Simulacro
Amedida que se realicen más simulacros de atentados con armas de destrucción masiva, estas grandes tragedias de ficción constituirán el único teatro moderno, en el cual todos podremos participar como figurantes. Hay que aprender a ser masacrados.
En Seattle y Chicago se acaban de ensayar, con absoluto realismo, los efectos de una supuesta bomba radiológica o bioquímica, cuyas escenas de terror imaginario han sobrepasado el presupuesto de la película más cara de Hollywood. En las calles había una multitud de cadáveres ensangrentados con zumo de tomate, autobuses volcados, coches ardiendo, fachadas derruidas, gente despavorida que huía en medio del polvo y el humo, hospitales sobrecargados de heridos echando lamentos, mientras sonaba un bosque de sirenas de ambulancia y se encendían todas las alarmas, desde la oficina de la policía del último condado hasta el Despacho Oval del presidente.
Nadie sabe de qué lado del cielo caerá ahora sobre nuestra ciudad la gran bola de fuego ni por dónde va a penetrar en nuestra casa la plaga de moscas radiactivas, pero hay que estar preparados para una próxima hecatombe ilusoria o real.

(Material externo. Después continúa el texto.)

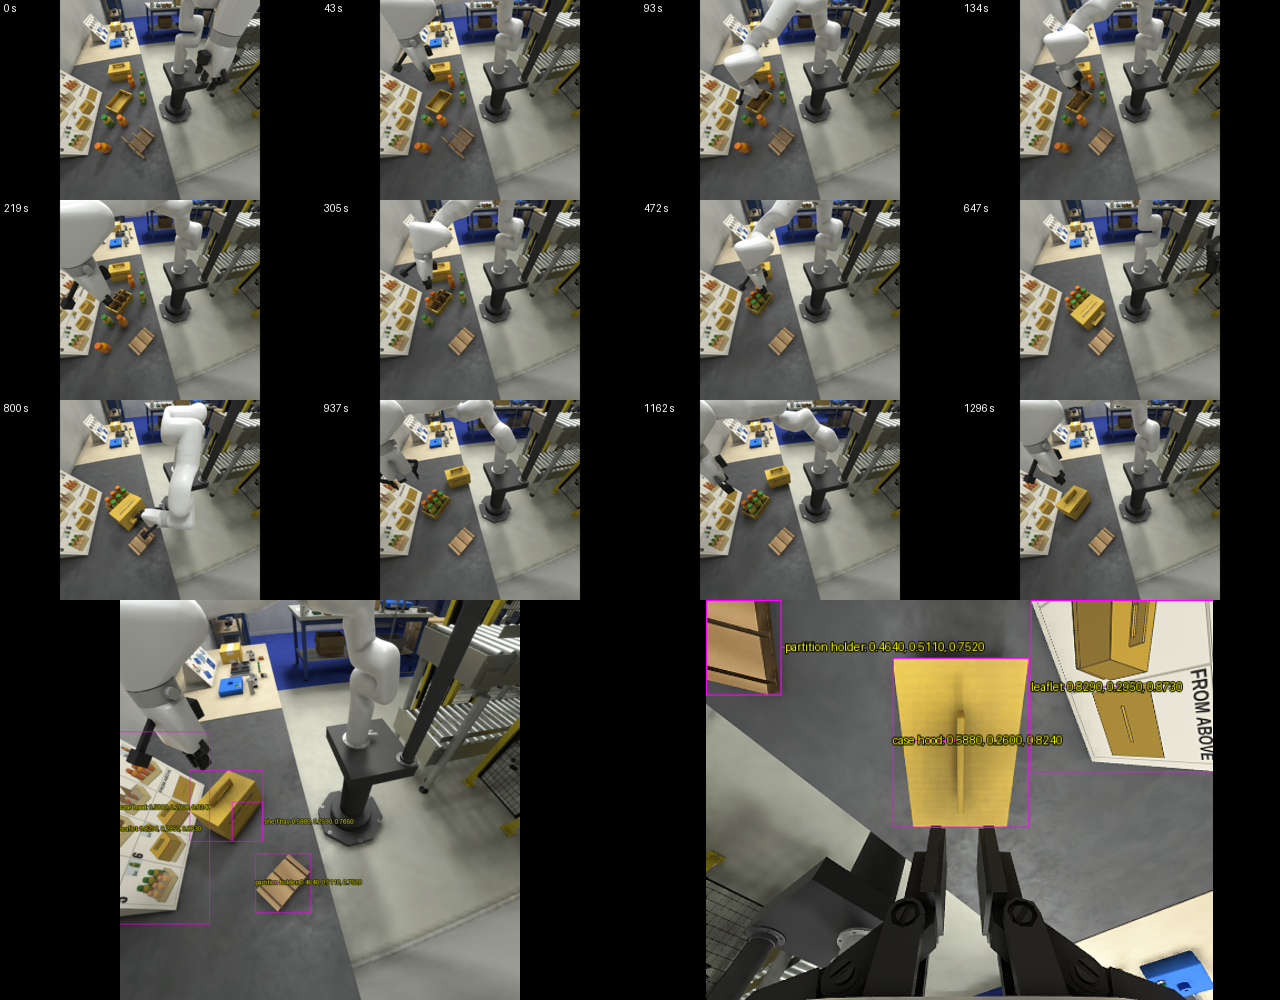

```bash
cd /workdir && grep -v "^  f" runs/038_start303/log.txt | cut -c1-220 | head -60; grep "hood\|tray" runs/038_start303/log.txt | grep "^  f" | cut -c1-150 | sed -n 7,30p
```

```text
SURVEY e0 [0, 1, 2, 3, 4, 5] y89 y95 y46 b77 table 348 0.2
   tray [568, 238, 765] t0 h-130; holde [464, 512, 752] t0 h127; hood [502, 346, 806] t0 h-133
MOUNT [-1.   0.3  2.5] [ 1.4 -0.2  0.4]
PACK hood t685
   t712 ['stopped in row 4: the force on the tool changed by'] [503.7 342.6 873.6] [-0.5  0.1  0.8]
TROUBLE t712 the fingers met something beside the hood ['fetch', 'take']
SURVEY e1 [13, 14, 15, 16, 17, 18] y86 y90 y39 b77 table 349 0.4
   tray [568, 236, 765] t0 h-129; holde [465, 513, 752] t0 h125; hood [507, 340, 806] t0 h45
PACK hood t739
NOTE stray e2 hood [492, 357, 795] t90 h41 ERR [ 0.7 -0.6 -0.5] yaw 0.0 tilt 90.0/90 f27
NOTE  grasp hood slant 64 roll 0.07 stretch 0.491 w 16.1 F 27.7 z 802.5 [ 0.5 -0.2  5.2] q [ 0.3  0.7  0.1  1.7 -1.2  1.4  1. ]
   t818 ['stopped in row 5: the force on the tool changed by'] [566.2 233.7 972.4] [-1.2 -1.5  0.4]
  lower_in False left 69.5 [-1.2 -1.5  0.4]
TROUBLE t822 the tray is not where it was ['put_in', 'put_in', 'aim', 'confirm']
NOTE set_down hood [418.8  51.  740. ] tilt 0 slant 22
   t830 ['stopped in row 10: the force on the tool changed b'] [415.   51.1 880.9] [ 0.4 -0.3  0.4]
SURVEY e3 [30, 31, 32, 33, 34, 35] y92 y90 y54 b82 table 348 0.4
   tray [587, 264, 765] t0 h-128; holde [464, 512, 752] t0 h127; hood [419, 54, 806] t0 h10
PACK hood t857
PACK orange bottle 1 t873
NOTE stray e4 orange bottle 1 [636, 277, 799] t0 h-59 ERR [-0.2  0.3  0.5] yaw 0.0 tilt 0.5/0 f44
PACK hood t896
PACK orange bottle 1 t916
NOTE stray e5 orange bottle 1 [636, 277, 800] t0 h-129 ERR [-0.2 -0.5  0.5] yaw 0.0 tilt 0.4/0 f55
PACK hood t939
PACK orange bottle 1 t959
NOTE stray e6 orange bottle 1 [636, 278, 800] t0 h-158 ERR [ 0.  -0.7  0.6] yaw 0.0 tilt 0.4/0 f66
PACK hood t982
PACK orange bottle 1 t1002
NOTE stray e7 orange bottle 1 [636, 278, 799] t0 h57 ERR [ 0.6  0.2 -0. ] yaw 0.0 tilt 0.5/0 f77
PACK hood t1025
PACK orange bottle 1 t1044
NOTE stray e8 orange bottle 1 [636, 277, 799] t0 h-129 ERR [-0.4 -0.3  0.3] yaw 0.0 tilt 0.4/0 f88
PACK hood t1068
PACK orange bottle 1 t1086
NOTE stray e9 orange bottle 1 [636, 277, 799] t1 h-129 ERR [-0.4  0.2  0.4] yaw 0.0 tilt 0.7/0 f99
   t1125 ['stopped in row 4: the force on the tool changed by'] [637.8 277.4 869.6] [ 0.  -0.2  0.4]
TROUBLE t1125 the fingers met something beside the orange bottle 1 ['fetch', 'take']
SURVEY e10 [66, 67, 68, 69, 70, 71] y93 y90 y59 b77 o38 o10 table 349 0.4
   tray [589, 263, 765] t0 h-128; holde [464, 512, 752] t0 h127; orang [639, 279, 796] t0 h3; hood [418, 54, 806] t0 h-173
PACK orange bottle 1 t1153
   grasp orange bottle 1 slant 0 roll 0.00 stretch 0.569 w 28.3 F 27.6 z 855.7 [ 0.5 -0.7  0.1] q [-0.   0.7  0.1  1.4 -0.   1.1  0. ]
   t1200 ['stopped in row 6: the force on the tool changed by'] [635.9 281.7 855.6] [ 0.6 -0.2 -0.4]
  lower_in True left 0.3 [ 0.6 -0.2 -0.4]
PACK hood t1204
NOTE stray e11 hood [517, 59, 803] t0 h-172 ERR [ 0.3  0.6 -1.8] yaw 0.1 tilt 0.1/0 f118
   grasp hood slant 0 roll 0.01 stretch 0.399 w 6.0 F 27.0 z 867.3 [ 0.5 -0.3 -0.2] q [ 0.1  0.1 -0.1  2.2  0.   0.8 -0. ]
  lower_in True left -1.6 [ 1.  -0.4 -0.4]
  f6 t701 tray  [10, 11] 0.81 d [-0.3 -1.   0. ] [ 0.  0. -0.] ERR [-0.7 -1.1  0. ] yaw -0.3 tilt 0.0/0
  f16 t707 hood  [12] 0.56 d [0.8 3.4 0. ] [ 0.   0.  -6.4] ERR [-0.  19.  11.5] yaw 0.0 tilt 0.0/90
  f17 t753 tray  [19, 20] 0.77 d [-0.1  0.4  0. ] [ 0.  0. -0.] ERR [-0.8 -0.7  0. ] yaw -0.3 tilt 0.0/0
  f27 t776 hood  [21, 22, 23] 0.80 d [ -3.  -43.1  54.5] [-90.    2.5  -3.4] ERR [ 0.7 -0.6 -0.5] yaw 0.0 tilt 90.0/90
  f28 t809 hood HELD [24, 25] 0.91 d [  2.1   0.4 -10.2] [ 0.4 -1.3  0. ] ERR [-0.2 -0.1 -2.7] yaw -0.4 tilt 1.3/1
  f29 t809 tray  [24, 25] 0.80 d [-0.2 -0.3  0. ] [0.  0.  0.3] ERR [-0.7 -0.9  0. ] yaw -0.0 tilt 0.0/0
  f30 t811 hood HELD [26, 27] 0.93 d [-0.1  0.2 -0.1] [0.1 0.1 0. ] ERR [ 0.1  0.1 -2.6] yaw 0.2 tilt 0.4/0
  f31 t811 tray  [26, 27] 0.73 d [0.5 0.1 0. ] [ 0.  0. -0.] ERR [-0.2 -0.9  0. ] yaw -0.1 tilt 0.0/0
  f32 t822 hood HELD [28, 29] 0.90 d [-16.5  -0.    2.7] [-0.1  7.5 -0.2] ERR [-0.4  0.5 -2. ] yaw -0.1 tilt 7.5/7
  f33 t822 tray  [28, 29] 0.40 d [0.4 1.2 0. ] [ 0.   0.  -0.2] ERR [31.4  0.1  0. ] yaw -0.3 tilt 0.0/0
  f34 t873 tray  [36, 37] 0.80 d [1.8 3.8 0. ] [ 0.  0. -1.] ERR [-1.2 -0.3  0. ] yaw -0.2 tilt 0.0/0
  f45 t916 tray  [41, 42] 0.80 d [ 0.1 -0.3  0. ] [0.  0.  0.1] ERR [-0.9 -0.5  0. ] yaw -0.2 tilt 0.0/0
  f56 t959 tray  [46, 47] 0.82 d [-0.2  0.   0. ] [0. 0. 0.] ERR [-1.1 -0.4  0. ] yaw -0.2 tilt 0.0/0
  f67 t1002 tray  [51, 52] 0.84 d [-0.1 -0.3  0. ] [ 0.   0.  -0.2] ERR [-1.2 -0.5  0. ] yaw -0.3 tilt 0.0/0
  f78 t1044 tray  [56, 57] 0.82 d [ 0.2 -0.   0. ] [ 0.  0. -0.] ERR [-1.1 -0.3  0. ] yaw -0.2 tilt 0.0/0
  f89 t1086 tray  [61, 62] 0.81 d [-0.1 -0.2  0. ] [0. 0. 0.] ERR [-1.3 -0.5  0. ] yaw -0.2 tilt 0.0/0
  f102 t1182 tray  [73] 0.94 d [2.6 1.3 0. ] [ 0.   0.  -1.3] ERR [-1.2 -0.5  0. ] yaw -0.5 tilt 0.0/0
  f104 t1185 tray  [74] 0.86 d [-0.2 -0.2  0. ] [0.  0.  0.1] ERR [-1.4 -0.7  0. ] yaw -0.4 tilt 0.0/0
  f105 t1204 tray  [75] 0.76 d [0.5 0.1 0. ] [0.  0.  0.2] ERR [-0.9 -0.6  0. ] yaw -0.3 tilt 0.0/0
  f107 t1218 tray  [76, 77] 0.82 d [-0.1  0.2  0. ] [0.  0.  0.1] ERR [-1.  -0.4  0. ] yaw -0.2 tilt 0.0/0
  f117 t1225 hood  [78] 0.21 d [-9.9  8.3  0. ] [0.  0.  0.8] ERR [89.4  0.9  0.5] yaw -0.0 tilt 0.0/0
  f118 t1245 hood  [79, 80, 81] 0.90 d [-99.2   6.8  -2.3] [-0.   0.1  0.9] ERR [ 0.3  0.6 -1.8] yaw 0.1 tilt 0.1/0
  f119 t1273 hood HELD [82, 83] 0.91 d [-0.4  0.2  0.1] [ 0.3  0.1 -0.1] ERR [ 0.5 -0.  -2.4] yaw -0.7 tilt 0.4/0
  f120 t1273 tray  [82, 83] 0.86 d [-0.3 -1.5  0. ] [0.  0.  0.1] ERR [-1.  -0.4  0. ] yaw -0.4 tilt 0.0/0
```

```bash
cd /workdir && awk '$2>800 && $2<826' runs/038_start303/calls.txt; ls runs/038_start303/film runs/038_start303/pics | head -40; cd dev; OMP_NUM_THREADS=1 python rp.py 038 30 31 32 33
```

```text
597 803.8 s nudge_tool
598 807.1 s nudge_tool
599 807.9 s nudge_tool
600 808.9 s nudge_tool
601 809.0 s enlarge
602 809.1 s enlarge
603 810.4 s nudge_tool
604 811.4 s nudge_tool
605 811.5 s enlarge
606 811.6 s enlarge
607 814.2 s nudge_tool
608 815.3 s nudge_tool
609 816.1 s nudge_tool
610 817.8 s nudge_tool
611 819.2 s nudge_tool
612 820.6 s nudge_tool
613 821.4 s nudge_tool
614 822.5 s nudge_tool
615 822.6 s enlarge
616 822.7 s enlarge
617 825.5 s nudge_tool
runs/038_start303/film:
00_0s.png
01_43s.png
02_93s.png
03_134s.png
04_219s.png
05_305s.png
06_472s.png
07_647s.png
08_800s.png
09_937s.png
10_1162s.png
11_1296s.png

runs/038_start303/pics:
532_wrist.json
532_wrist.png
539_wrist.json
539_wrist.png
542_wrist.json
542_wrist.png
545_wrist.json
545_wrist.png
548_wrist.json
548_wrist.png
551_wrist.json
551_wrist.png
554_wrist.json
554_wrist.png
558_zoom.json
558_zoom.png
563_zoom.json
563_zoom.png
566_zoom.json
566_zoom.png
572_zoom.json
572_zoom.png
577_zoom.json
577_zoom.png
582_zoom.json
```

Este miedo difuso inoculado desde el poder es hoy uno de los virus que se propaga con más fuerza entre la gente: tiene efectos paralizantes y sirve para mantenerlos a todos expectantes, pero ahormados. Las secuencias de terror fingido montadas en Seattle y Chicago, que han puesto a punto el salvamento ante un ataque terrorista, se han solapado con los atentados verídicos de Riad, de Chechenia y de Casablanca, donde ha habido decenas de muertos y centenares de heridos, que no eran extras de una película, sino víctimas llenas de autenticidad.
A medida que aumenten los atentados, se multiplicarán también los simulacros y llegará un día en que será muy difícil discernir entre la realidad y la ficción, en este teatro del miedo global e indivisible.
Cuando el poder dispone uno de estos montajes de terror, la policía avisa con una carta en los buzones o a través de mensajes televisivos. Pero los buzones están ya atiborrados de folletos anunciando otros sucesos más increíbles. Y la televisión no deja de ser un conjunto de algodones azules y rosas, donde los muertos reales no se distinguen de los muñecos animados.
La única realidad es que nuestra civilización se prepara cada día para una hecatombe y en este ensayo el poder siempre nos otorga el papel de víctimas, aunque, de momento, sólo ensangrentadas con zumo de tomate.